With the rapid increase of large-scale, real-world datasets, it becomes critical to address the problem of long-tailed data distribution (i.e., a few classes account for most of the data, while most classes are under-represented). Existing solutions typically adopt class re-balancing strategies such as re-sampling and re-weighting based on the number of observations for each class. In this work, we argue that as the number of samples increases, the additional benefit of a newly added data point will diminish. We introduce a novel theoretical framework to measure data overlap by associating with each sample a small neighboring region rather than a single point. The effective number of samples is defined as the volume of samples and can be calculated by a simple formula $(1-\beta^{n})/(1-\beta)$, where $n$ is the number of samples and $\beta \in [0,1)$ is a hyperparameter.
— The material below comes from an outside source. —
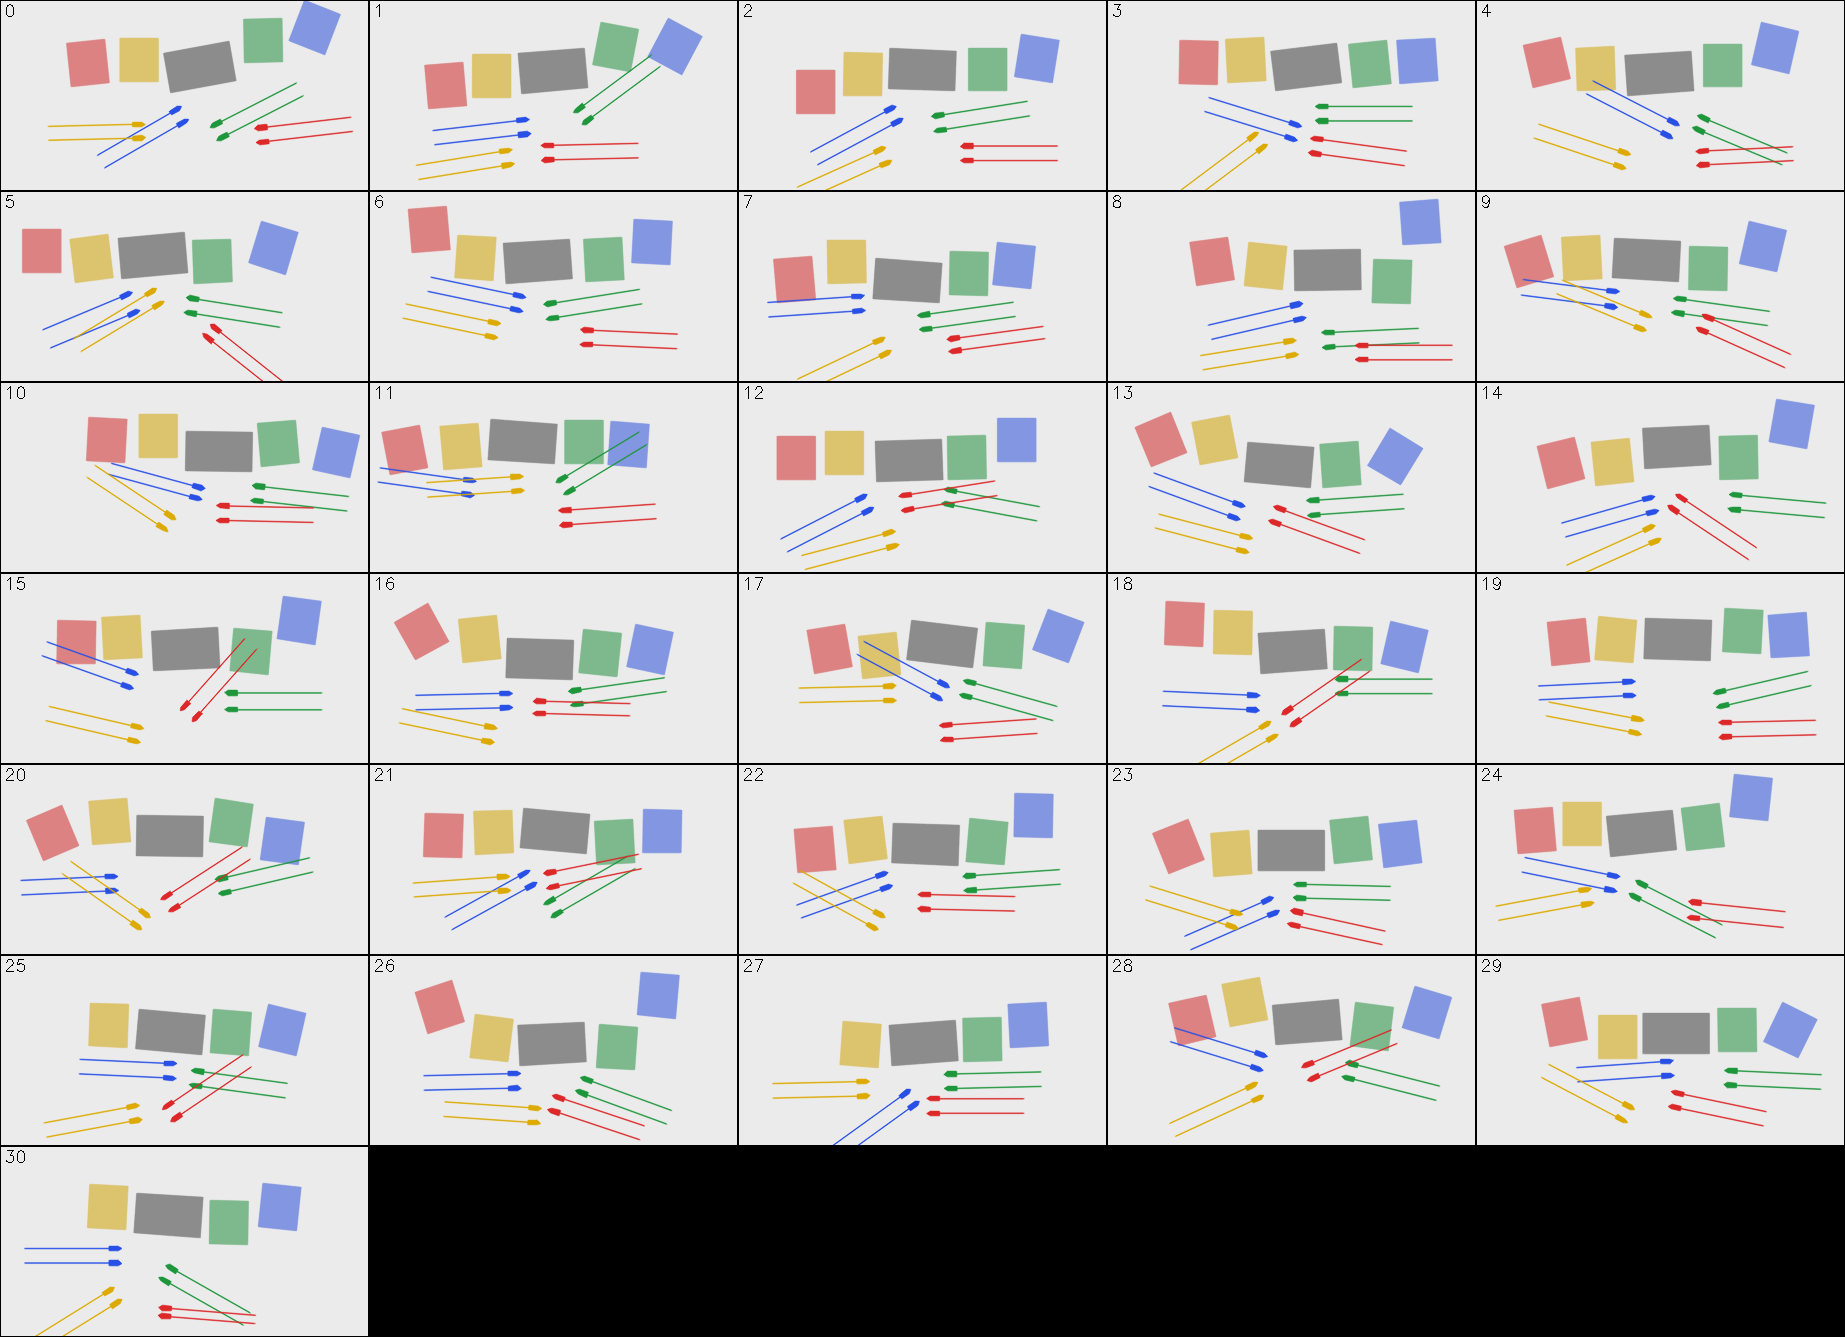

We design a re-weighting scheme that uses the effective number of samples for each class to re-balance the loss, thereby yielding a class-balanced loss. Comprehensive experiments are conducted on artificially induced long-tailed CIFAR datasets and large-scale datasets including ImageNet and iNaturalist. Our results show that when trained with the proposed class-balanced loss, the network is able to achieve significant performance gains on long-tailed datasets.